Panel A shows the response onset and duration for the 20 study patients who had a response to treatment with nivolumab. The color of each bar indicates whether previous autologous stem-cell transplantation (ASCT) or brentuximab therapy had failed in that patient. The length of the bar shows the time until the patient had a complete response or a partial response, along with the duration of the response. Six patients elected to discontinue the study in order to undergo stem-cell transplantation after having a response to nivolumab. Eleven patients continued to have a response at the time of this writing (indicated by an arrowhead). Panel B shows the percentage reduction in tumor burden from baseline in all 23 study patients. Two patients met the criteria for a complete response without having a 100% decrease in tumor burden. One patient with a partial response had a 99% decrease in tumor burden but had positive results on positron-emission tomography.

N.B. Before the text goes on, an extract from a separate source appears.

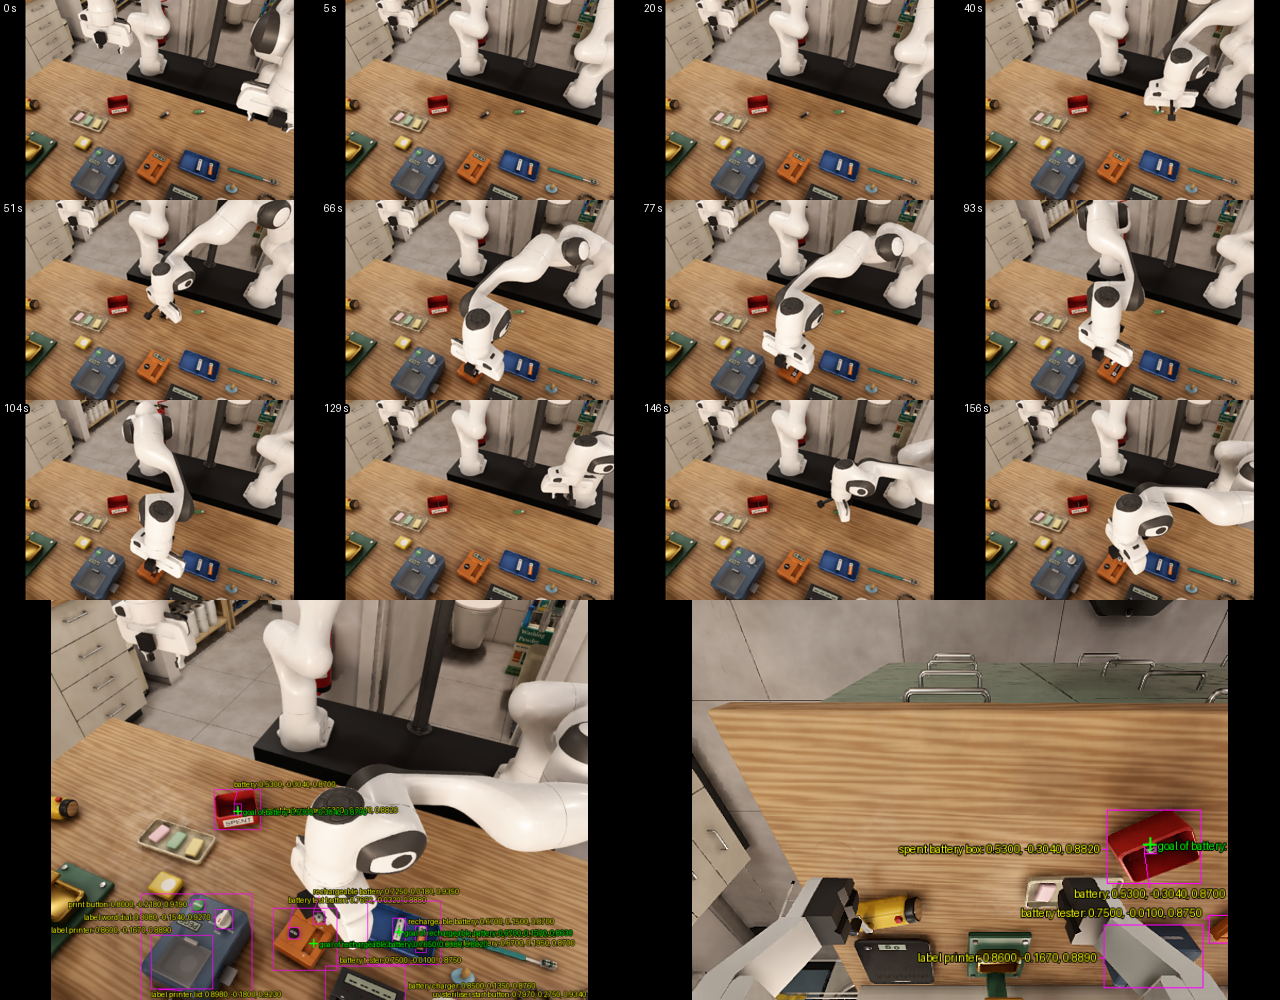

Figure 2. Genetic and Immunohistochemical Analyses of PDL1 and PDL2 Loci, PD-L1 and PD-L2 Protein Expression, and Epstein–Barr Virus Status in Patients with Hodgkin's Lymphoma

Shown are the results of analyses of the PDL1 and PDL2 loci and PD-L1 and PD-L2 protein expression in Reed–Sternberg cells. Panel A shows the location and color labeling of bacterial artificial chromosome clones used for the fluorescence in situ hybridization (FISH) assay for PDL1 (red) and PDL2 (green) on chromosome 9p24.1. Representative images obtained from patients show a copy-number gain in PDL1 and PDL2 (Panel B, left), with six green–red (yellow overlap) signals (signifying a fusion signal), as compared with three centromeric signals (aqua), or PDL1 and PDL2 amplification (Panel B, right), with more than three times as many green–red (yellow overlap) signals as centromeric signals (aqua). In Panel C, the expression of PD-L1 (upper row) and PD-L2 (lower row) is indicated by brown staining in Reed–Sternberg cells obtained from the same patients as in Panel B. Arrows indicate malignant cells. PD-L1 is evaluated in conjunction with PAX5 to identify PAX5-positive cells (shown in red in the upper row). PD-L2 is assessed in association with phosphorylated signal transducer and activator of transcription 3 (pSTAT3), which reflects Janus kinase–STAT activation (shown in red in the lower row). The scale bars represent 50 μm. Panel D shows PD-L1 and PD-L2 protein expression and status with respect to Epstein–Barr virus–encoded messenger RNA (EBER) in study patients who could be evaluated. All the patients who were included in the analysis had structural bases for increased copy numbers in PDL1 and PDL2 on chromosome 9p24.1, including extra copies of 9p (polysomy 9p), copy gain in PDL1 or PDL2, or amplification in PDL1 or PDL2 (Table S2 and Fig. S2 in the Supplementary Appendix). Epstein–Barr virus status was evaluated by means of a FISH assay. HRS denotes Hodgkin's Reed–Sternberg, and IHC immunohistochemical.